The destruction wrought by Russian attacks on Ukraine’s energy infrastructure, for example, heralds a long and cold winter in Ukraine. As the Washington Post explained, electrical system specialists were likely directing where the missiles should hit in order to cause the most damage. A third of Ukraine’s transmission stations have been wrecked.

Iranian military advisors who are probably from the Islamic Revolutionary Guard Corps are helping Russians fly Iranian-made drones against Ukrainian targets, marking the Islamic Republic’s first foray into European warfare, added Foreign Policy magazine. The drones have also been targeting civilian infrastructure. Iran denies involvement but the Europeans don’t buy it.

The rebuilding effort will take generations and cost more than $350 billion. And the war is not yet over. Ukrainian leaders understandably are issuing desperate pleas for economic, humanitarian, and military aid, the Wall Street Journal reported. Ukrainian President Volodymyr Zelenskyy has asked for Western leaders to give him Russian assets that they’ve seized in their countries, too, added Time magazine. There was talk about a “new Marshall Plan” for Ukraine at a meeting of European officials last week, the Associated Press reported.

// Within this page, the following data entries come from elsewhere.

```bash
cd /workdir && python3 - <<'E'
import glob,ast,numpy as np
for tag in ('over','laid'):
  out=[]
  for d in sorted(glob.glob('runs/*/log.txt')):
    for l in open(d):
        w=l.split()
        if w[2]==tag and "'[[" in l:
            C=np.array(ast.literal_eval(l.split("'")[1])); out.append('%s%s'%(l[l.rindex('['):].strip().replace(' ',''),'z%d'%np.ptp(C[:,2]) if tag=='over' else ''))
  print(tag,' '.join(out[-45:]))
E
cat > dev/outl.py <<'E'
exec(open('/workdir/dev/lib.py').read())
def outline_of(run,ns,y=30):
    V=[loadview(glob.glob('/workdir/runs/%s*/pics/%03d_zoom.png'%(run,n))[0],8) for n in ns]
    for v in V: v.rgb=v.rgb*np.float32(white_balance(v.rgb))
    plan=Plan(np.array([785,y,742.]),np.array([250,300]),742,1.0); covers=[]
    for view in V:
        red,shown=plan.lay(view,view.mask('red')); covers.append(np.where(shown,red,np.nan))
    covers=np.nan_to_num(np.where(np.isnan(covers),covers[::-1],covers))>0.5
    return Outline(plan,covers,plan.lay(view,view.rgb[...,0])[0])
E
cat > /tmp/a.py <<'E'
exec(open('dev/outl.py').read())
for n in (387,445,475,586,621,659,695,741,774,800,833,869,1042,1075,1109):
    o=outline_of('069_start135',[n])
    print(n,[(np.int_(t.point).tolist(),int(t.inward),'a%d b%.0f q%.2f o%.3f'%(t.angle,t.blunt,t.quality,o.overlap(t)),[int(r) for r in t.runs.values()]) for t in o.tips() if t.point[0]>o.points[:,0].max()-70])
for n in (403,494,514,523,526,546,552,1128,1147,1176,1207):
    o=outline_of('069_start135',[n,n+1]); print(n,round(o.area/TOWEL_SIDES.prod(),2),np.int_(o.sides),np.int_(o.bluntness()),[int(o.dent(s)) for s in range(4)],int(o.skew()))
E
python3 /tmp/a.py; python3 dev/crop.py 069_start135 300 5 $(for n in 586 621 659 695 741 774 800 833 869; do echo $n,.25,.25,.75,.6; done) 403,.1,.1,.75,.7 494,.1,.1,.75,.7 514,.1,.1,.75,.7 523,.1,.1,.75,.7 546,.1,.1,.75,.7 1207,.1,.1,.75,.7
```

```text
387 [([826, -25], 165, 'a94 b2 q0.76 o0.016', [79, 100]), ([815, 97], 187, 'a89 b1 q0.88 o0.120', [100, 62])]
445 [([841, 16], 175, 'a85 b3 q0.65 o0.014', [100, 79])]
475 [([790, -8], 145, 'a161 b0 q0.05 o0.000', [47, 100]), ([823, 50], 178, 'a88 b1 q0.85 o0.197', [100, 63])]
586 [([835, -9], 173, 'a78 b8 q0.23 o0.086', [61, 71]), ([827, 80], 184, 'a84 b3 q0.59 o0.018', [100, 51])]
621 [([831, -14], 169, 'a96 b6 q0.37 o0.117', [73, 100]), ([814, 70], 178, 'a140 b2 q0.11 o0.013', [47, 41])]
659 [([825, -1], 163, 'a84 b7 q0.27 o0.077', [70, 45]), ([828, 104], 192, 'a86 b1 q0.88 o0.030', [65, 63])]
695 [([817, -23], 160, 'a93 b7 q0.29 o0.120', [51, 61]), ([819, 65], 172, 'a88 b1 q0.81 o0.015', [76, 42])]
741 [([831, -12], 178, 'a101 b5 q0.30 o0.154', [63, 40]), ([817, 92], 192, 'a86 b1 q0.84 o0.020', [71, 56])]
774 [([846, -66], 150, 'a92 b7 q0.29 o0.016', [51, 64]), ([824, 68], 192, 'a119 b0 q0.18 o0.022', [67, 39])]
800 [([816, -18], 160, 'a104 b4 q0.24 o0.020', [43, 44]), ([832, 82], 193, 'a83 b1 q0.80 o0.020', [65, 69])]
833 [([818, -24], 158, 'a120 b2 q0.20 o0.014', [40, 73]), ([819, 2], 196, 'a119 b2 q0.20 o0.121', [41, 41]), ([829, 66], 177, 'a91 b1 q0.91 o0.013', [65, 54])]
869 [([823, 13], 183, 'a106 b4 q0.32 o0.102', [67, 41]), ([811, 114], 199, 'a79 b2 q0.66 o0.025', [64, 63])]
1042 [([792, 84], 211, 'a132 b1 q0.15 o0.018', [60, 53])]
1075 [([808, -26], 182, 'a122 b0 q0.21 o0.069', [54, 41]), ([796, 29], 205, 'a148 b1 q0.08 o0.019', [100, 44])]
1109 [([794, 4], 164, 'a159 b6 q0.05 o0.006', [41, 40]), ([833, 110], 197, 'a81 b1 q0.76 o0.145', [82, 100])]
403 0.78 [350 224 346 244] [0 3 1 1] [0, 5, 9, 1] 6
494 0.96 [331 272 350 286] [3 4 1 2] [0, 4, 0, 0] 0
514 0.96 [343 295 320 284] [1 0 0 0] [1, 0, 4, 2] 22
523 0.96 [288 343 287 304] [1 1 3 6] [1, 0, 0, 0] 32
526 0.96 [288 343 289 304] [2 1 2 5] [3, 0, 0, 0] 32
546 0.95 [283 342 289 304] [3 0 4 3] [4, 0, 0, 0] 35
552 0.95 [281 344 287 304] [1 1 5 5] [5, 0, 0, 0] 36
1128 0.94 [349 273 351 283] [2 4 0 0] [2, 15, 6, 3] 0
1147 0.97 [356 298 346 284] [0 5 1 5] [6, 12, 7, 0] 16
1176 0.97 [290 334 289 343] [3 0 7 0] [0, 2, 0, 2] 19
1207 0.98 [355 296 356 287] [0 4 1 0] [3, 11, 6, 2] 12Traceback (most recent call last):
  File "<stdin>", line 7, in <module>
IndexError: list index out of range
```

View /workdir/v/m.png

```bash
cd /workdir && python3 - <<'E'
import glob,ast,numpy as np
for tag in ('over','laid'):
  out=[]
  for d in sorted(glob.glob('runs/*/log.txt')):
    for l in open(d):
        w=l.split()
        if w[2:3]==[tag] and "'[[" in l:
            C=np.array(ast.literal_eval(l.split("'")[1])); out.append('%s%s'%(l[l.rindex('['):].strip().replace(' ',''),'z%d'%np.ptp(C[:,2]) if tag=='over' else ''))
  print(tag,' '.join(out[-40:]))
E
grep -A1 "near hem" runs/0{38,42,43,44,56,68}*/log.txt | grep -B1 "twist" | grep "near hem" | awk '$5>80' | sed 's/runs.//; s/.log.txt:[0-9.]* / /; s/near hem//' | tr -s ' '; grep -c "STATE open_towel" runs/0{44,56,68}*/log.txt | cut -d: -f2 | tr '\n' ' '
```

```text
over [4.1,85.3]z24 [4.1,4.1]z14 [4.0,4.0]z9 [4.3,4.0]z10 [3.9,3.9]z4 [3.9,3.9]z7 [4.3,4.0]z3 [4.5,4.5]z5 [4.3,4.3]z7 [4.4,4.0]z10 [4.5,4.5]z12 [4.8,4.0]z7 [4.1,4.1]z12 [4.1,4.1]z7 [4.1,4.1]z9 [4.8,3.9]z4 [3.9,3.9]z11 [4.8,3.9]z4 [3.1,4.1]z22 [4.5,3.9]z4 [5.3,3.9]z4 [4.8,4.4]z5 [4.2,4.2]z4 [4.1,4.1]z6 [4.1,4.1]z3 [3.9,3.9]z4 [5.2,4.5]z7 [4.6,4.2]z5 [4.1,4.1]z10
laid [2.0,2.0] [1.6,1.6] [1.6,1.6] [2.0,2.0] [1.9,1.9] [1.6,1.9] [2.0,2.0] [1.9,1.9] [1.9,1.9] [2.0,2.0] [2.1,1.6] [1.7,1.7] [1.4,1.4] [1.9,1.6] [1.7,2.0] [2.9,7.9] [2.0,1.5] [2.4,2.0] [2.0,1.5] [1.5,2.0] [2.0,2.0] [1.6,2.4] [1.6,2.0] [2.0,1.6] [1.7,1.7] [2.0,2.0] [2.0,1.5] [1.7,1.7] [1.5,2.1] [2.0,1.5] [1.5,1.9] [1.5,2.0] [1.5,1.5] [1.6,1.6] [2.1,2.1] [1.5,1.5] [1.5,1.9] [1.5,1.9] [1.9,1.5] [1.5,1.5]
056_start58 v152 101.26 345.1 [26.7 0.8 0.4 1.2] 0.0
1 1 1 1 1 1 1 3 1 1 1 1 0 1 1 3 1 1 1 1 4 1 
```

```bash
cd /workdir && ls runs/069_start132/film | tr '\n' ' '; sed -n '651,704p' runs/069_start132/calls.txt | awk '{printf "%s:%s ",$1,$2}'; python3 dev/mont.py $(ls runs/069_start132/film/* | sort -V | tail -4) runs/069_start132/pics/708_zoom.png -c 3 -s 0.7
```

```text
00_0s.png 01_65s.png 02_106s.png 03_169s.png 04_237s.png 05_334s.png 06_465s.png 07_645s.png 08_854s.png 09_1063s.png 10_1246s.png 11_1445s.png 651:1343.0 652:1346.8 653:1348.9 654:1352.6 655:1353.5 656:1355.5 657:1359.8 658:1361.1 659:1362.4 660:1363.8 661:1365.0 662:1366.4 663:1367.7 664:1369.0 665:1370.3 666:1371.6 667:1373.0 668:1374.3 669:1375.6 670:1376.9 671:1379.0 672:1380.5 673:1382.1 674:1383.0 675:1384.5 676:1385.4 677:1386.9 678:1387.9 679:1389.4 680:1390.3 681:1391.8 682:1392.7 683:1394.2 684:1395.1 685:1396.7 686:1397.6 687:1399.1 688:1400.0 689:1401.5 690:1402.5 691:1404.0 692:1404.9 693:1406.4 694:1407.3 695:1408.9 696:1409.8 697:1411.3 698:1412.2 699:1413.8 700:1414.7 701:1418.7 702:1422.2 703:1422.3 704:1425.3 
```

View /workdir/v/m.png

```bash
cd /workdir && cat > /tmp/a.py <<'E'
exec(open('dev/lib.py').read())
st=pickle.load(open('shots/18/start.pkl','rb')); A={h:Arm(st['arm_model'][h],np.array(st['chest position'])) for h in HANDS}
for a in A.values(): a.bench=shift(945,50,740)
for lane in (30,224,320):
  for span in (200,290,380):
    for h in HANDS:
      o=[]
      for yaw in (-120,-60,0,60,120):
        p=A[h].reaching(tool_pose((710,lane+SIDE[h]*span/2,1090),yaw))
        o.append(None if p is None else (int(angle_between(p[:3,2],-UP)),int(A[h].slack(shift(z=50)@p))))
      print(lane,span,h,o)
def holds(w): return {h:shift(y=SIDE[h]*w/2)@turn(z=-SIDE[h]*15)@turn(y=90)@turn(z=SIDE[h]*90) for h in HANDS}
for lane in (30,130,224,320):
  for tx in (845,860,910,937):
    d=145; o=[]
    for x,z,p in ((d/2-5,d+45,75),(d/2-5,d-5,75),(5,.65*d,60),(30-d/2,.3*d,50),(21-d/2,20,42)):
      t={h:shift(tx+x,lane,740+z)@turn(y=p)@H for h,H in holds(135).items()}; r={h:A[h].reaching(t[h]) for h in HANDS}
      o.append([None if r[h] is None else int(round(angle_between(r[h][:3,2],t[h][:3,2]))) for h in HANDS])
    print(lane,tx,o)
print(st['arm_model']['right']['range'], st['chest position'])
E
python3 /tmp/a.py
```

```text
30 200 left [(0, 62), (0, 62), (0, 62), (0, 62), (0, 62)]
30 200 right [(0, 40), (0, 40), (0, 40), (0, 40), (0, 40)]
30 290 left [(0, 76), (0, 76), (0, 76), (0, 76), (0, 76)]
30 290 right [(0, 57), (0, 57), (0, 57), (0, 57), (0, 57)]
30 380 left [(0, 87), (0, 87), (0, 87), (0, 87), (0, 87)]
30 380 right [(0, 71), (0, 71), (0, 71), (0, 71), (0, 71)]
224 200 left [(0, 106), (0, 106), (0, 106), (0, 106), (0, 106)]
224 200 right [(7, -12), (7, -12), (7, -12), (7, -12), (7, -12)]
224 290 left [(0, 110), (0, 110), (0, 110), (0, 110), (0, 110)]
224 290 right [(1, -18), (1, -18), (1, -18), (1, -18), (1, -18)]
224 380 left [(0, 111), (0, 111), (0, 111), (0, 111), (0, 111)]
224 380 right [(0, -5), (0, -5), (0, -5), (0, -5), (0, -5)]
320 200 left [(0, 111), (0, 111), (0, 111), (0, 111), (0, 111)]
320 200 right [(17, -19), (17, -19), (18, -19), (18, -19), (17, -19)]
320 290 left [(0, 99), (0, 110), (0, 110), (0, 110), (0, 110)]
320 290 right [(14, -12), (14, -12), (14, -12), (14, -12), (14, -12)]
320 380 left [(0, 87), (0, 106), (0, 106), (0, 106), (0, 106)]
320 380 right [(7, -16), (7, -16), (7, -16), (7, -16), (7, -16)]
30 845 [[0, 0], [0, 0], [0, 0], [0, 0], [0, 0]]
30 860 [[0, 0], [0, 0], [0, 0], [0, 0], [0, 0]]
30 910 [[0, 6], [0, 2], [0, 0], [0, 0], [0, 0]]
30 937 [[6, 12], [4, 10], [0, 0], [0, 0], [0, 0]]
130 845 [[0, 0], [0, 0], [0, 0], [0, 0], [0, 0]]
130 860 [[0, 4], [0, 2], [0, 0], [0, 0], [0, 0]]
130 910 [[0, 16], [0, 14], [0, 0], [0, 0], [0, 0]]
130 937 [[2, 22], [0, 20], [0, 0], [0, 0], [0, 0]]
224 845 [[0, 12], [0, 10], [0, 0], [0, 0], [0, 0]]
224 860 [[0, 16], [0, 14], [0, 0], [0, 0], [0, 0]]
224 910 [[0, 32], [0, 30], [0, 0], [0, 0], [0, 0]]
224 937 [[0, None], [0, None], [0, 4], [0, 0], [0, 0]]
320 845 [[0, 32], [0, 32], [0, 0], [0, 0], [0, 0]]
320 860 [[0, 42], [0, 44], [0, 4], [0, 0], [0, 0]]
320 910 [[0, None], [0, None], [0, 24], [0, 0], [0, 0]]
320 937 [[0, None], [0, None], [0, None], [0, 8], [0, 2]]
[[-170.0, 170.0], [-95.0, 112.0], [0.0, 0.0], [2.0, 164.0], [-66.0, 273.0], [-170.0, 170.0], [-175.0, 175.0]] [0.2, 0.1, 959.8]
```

Russia is also suffering, however. Estonian Prime Minister Kaja Kallas told Politico that Russia is reaching a political, military, and economic breaking point due to Western sanctions, diplomatic isolation, and the military expenditures and losses associated with fighting. Recently, the once-in-the-shadows leader of the Wagner Group, Yevgeniy Prigozhin, rebuked Russian President Vladimir Putin about the “bungled” war effort. Even Putin recently made a rare acknowledgment that his country was facing “economic difficulties,” France 24 pointed out.

Writing in the Guardian, University of Toronto political scientist and Atlantic Council senior fellow Carla Norrlöf argued that the world should not be “fooled” by Russian power. Western nations are set to deny insurance to ships carrying Russian oil unless their oil is sold under a price cap. Such moves will further strangle the exports that are keeping the Russian economy afloat, she argued.

The Wagner Group might still be Putin’s fittest and most loyal fighting force. But at the end of the day, they will still need to be paid.